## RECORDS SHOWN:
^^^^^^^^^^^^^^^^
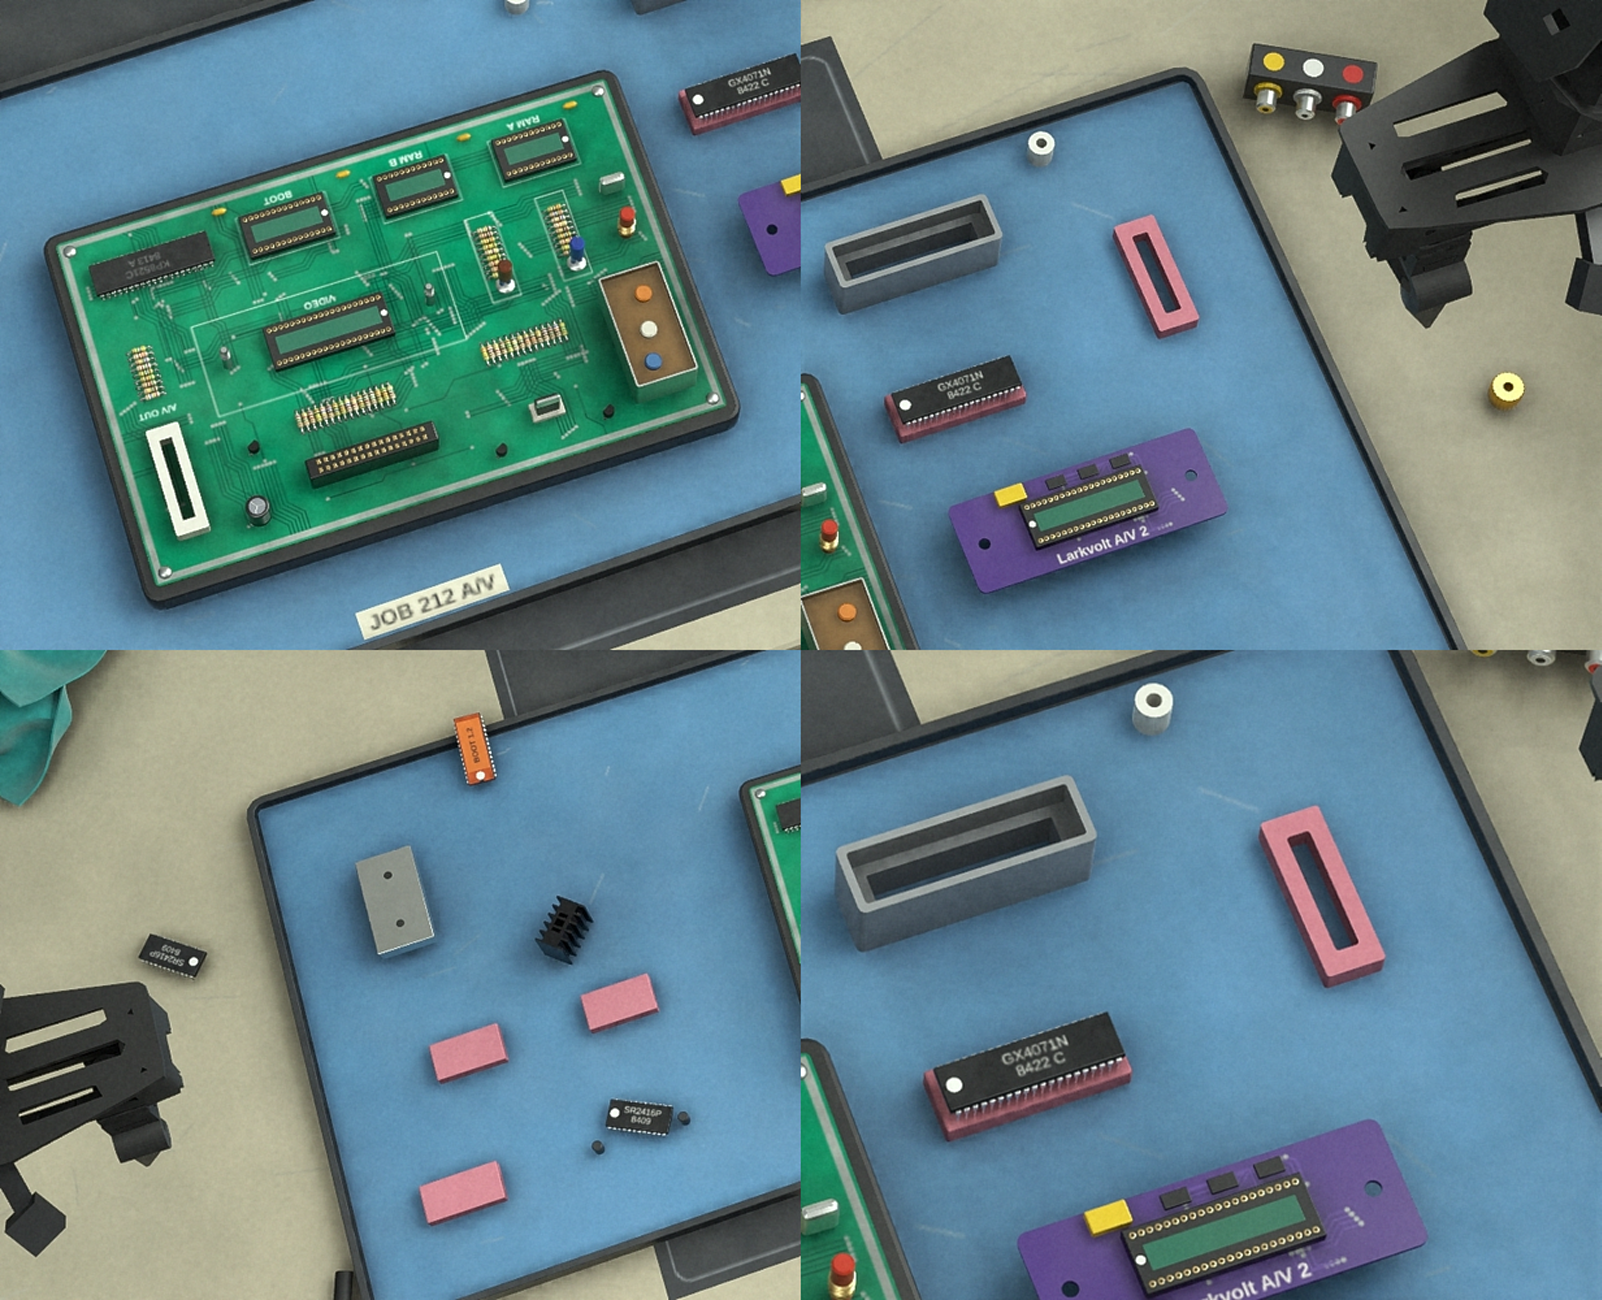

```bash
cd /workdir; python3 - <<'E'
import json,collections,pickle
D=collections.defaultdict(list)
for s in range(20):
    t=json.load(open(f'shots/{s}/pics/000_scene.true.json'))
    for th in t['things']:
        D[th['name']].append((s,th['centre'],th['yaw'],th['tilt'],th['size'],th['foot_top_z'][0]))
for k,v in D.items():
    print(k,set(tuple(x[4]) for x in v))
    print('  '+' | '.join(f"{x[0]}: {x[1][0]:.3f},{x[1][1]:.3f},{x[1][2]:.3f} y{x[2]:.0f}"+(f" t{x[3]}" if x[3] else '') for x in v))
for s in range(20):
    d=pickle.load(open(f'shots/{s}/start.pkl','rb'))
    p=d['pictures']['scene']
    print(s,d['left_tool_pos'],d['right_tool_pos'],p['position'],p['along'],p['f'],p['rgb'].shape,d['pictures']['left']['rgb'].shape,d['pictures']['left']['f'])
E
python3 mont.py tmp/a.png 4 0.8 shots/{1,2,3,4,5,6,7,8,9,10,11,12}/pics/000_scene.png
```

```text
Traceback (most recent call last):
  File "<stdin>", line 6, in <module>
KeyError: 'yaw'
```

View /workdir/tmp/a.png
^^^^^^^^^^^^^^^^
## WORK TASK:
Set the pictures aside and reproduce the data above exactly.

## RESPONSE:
```bash
cd /workdir; python3 - <<'E'
import json,collections,pickle
D=collections.defaultdict(list)
for s in range(20):
    t=json.load(open(f'shots/{s}/pics/000_scene.true.json'))
    for th in t['things']:
        D[th['name']].append((s,th['centre'],th['yaw'],th['tilt'],th['size'],th['foot_top_z'][0]))
for k,v in D.items():
    print(k,set(tuple(x[4]) for x in v))
    print('  '+' | '.join(f"{x[0]}: {x[1][0]:.3f},{x[1][1]:.3f},{x[1][2]:.3f} y{x[2]:.0f}"+(f" t{x[3]}" if x[3] else '') for x in v))
for s in range(20):
    d=pickle.load(open(f'shots/{s}/start.pkl','rb'))
    p=d['pictures']['scene']
    print(s,d['left_tool_pos'],d['right_tool_pos'],p['position'],p['along'],p['f'],p['rgb'].shape,d['pictures']['left']['rgb'].shape,d['pictures']['left']['f'])
E
python3 mont.py tmp/a.png 4 0.8 shots/{1,2,3,4,5,6,7,8,9,10,11,12}/pics/000_scene.png
```

```text
Traceback (most recent call last):
  File "<stdin>", line 6, in <module>
KeyError: 'yaw'
```

View /workdir/tmp/a.png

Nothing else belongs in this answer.